Irish gravestone transcripts



GRAVESTONE INSCRIPTIONS


In the past six years the numbers and quality of gravestone transcripts online have increased dramatically. Three Irish groups are dedicated to transcription and free publication, www.discovereverafter.com, www.irishgraveyards.ie, and www.historicgraves.com. The first two are companies supplying graveyard management services, with online transcript collections as a by-product. Discovereverafter is based in Derry, with most of its transcripts from counties Derry, Tyrone and Armagh (143 graveyards, August 2018). Irishgraveyards is based in Castlebar, and covers mainly Mayo, Galway and Donegal (74 graveyards). Historicgraves depends on volunteer community projects and records much more than the inscriptions, going into the detail of the heritage of each graveyard, photos and maps. It currently has transcripts for 484 cemeteries, mostly in Cork, Limerick and Tipperary, though there are significant numbers elsewhere. Parish-by-parish details are in the civil parish pages.

In addition, the Cantwell collection of transcripts covering all of Wexford and Wicklow and most of the Mayo and Galway seaboard is available on FindMyPast.ie. Clare County Library has transcriptions from more than 120 graveyards in the county.

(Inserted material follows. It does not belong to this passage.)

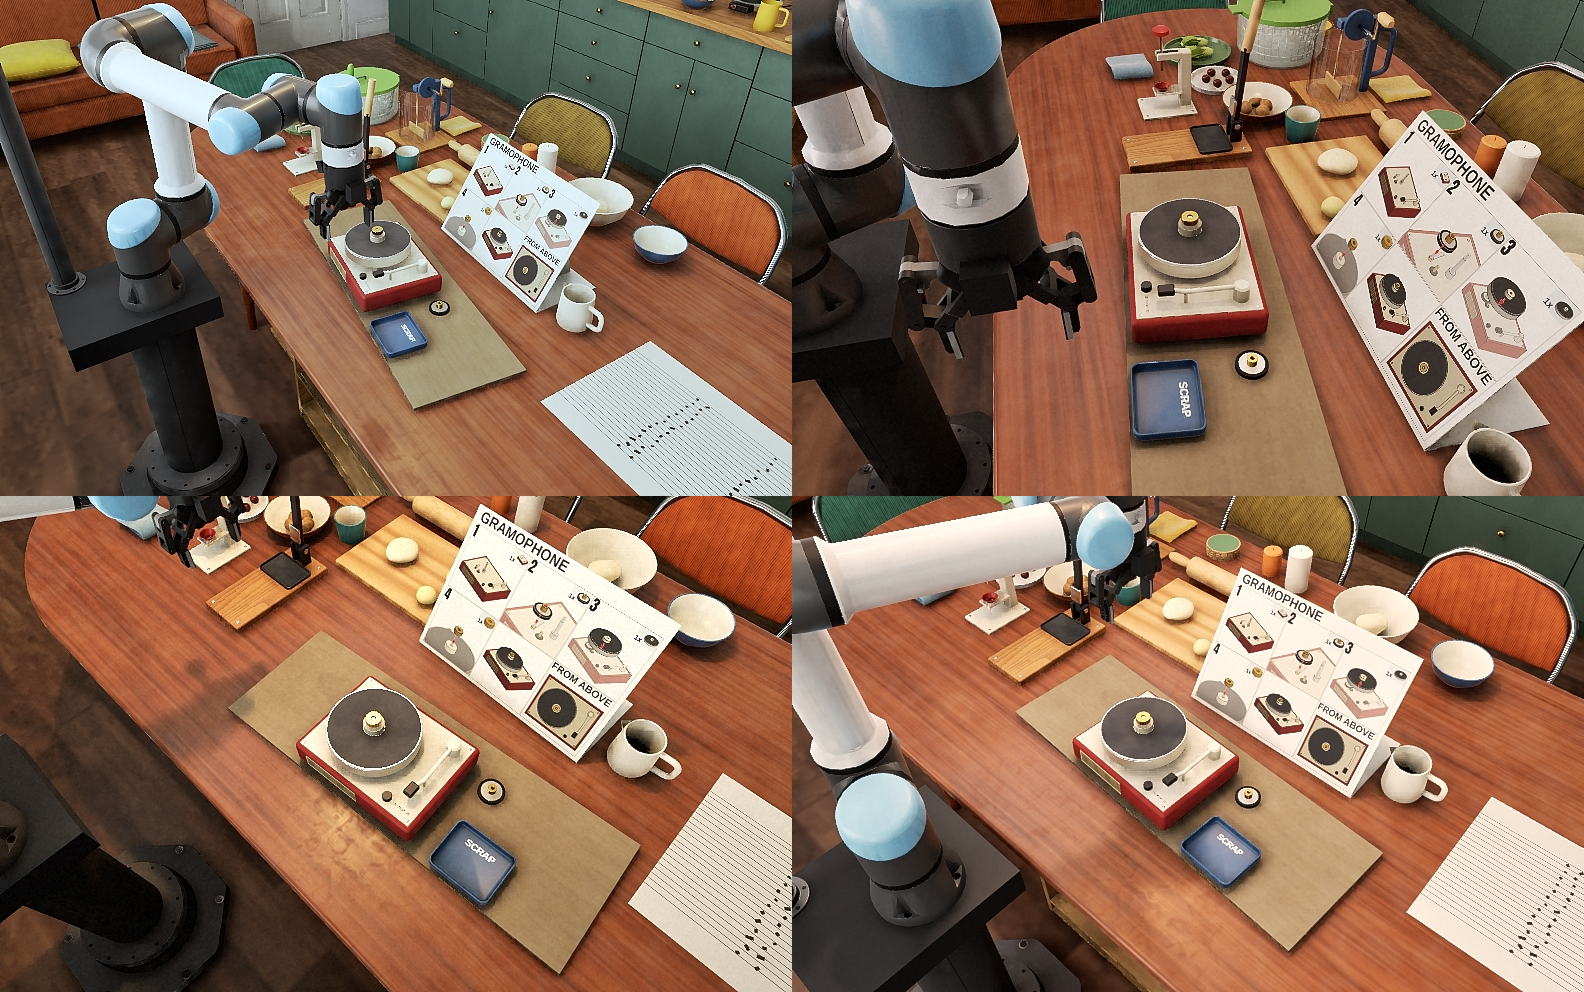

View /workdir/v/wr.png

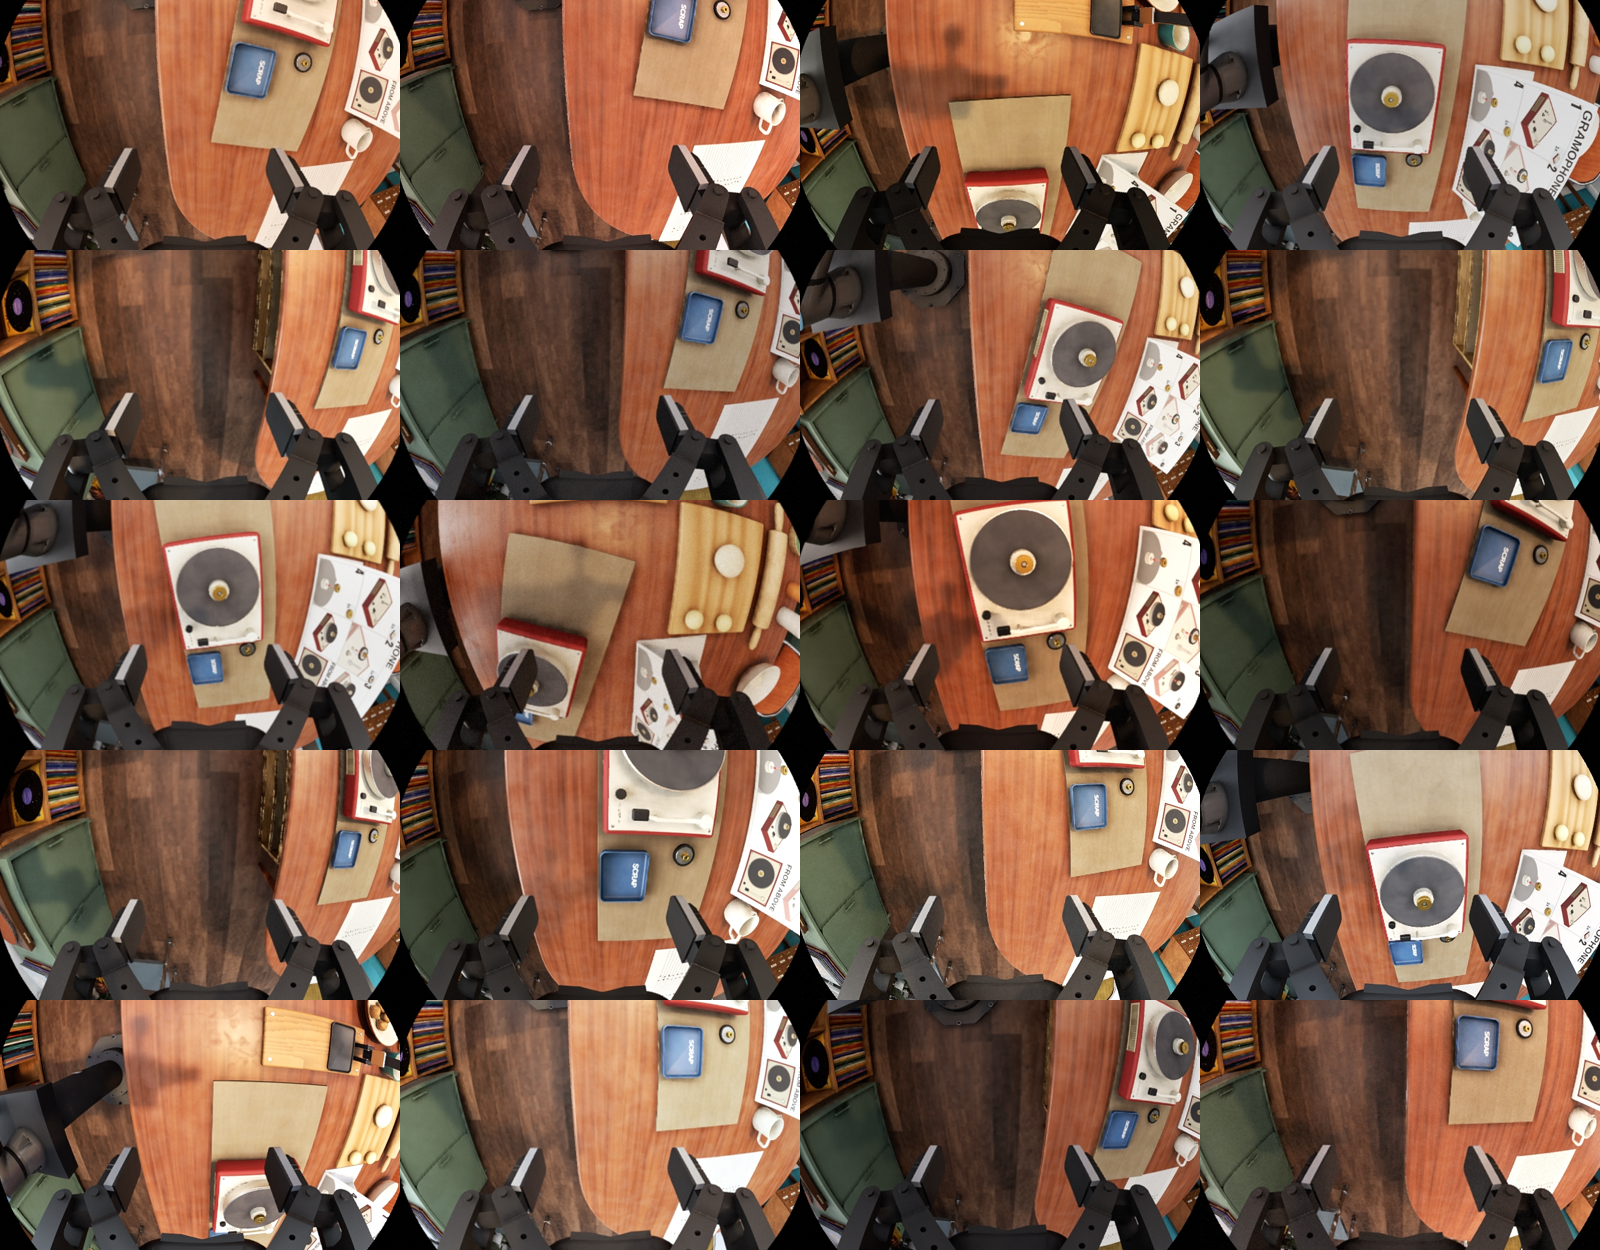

Many of the collections of transcripts held by local heritage centres are beginning to appear online at rootsireland.ie . For counties where this is the case, parish-by-parish details are in the civil parish pages. This site does not cover the transcripts published in the Journal of the Association for the Preservation of the Memorials of the Dead, since the records are not treated in a geographically consistent way. Nonetheless, over the 47 years of its existence between 1888 and 1934, the Journal published a huge volume of inscriptions, many of which have since been destroyed. A composite index to surnames and places for the first twenty years of publication was published in 1910; the remaining volumes have their own indexes. The journals up to 1909 are online at www.archive.org. An index to the coats of arms in the Journal compiled by the Genealogical Office is online at goo.gl/hLntru.

The largest sites for volunteer-submitted transcripts are www.findagrave.com and www.interment.net. Many of the transcripts on these are only partial. The most durable site is www.interment.net, and where it holds significant numbers for a county, this is indicated. The IGP Archives also have significant numbers of volunteer headstone photos and transcripts.